RETROUVER LA DURABILITÉ DES BÂTIMENTS
Secteur pour le moins conservateur, la construction est en pleine mutation. Son avenir passera notamment par l’industrialisation et la préfabrication de ses modes de construction. L’essentiel du travail devrait se faire en effet à l’avenir en usine, en Belgique. Ce qui permettra de réduire le temps de construction de 20 %. Sans parler de la diminution des nuisances et des déchets sur les chantiers. « Nous tendons vers une standardisation des modes de construction, fait remarquer Aymé Argeles, responsable du département Environnement & Technologie à la Confédération Construction wallonne. Mais les perspectives de
développement en la matière sont encore énormes. La situation aux Pays-Bas est encore plus avancée car leur parc de logements est bien plus standardisé. Une situation qui est très intéressante pour la réutilisation des matériaux puisqu’ils sont souvent similaires. Le modèle d’économie circulaire y fonctionne bien davantage que chez nous. »
Un changement des mentalités doit donc encore être opéré. De manière à ne pas se retrouver dans la même situation qu’aujourd’hui où de nombreuses villas des années 70 et 80 sont déjà démolies, soit pour des questions énergétiques, soit pour des questions liées à la qualité du bâti. Ce qui est loin d’être un exemple en matière de durabilité.
Interview
« La révolution via
l’industrialisation »
Olivier Vandooren, directeur général du Centre scientifique et technique de la Construction.
Propos recueillis par X. A.
Les constructions actuelles sont-elles moins fiables qu’auparavant ?
Non, au contraire. La Belgique dispose d’un savoir-faire important en la matière. La qualité des constructions et notamment la technique d’isolation par l’extérieur y sont reconnues, de même que la compétence des entreprises.
Certains observateurs ont l’impression que les nouveaux immeubles à appartements sont moins durables qu’auparavant…
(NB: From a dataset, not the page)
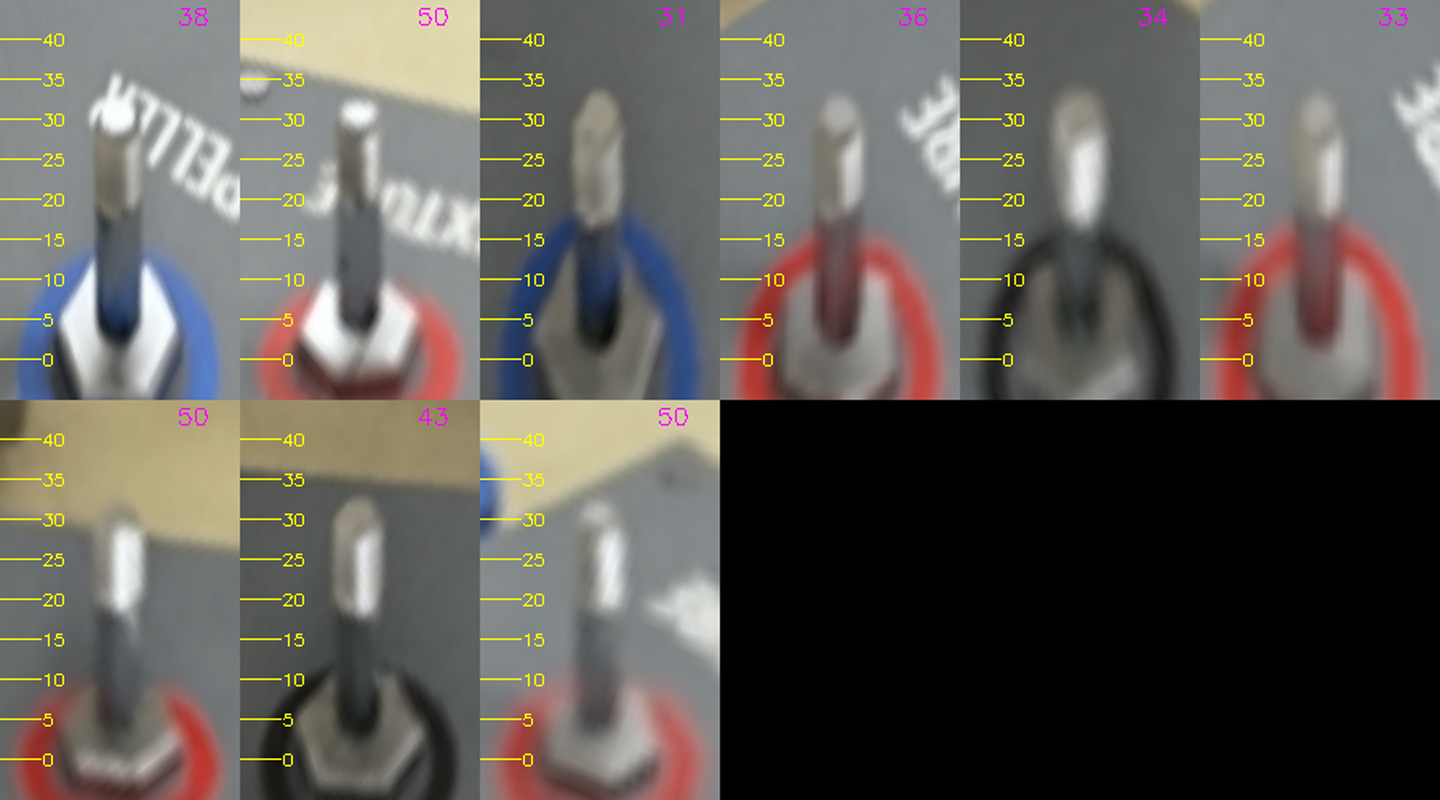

Peut-être que l’enveloppe extérieure du bâtiment peut donner cette impression. La finition de l’enduit sur isolant par rapport à un revêtement en brique semble de prime abord moins durable. Mais ce n’est plus le cas. Les techniques de construction ont fait de grands progrès. L’enduit sur isolant est une technique bien éprouvée qui continue à se développer. Il est possible aujourd’hui de remplacer l’enduit par le collage de briquettes ou de pierres naturelles. Cette technique permet d’atteindre des niveaux d’isolation très élevés, est également relativement abordable au niveau financier et économe en matériaux.
Comment voyez-vous les développements futurs du secteur de la construction ?
Il est au-devant de la quatrième révolution industrielle, ce qui va lui permettre d’entrer dans une certaine industrialisation. Si la Belgique veut multiplier par cinq le rythme de rénovation énergétique de son bâti, cela passera en partie par l’industrialisation.
Quel impact auront l’industrialisation et la préfabrication sur la qualité du bâti ?
Les perspectives sont en tout cas importantes. Un exemple : pour des maisons alignées, il est possible d’isoler toutes les maisons en un coup en y ajoutant une double peau extérieure. Outre l’isolation, il est possible d’y greffer des techniques particulières de chauffage ou de la connectivité. Et tout cela par l’extérieur. Il y a déjà eu plus de 4 000 chantiers de ce type aux Pays-Bas et quelques milliers en France. Nous sommes en train d’analyser comment initier cette technique en Wallonie.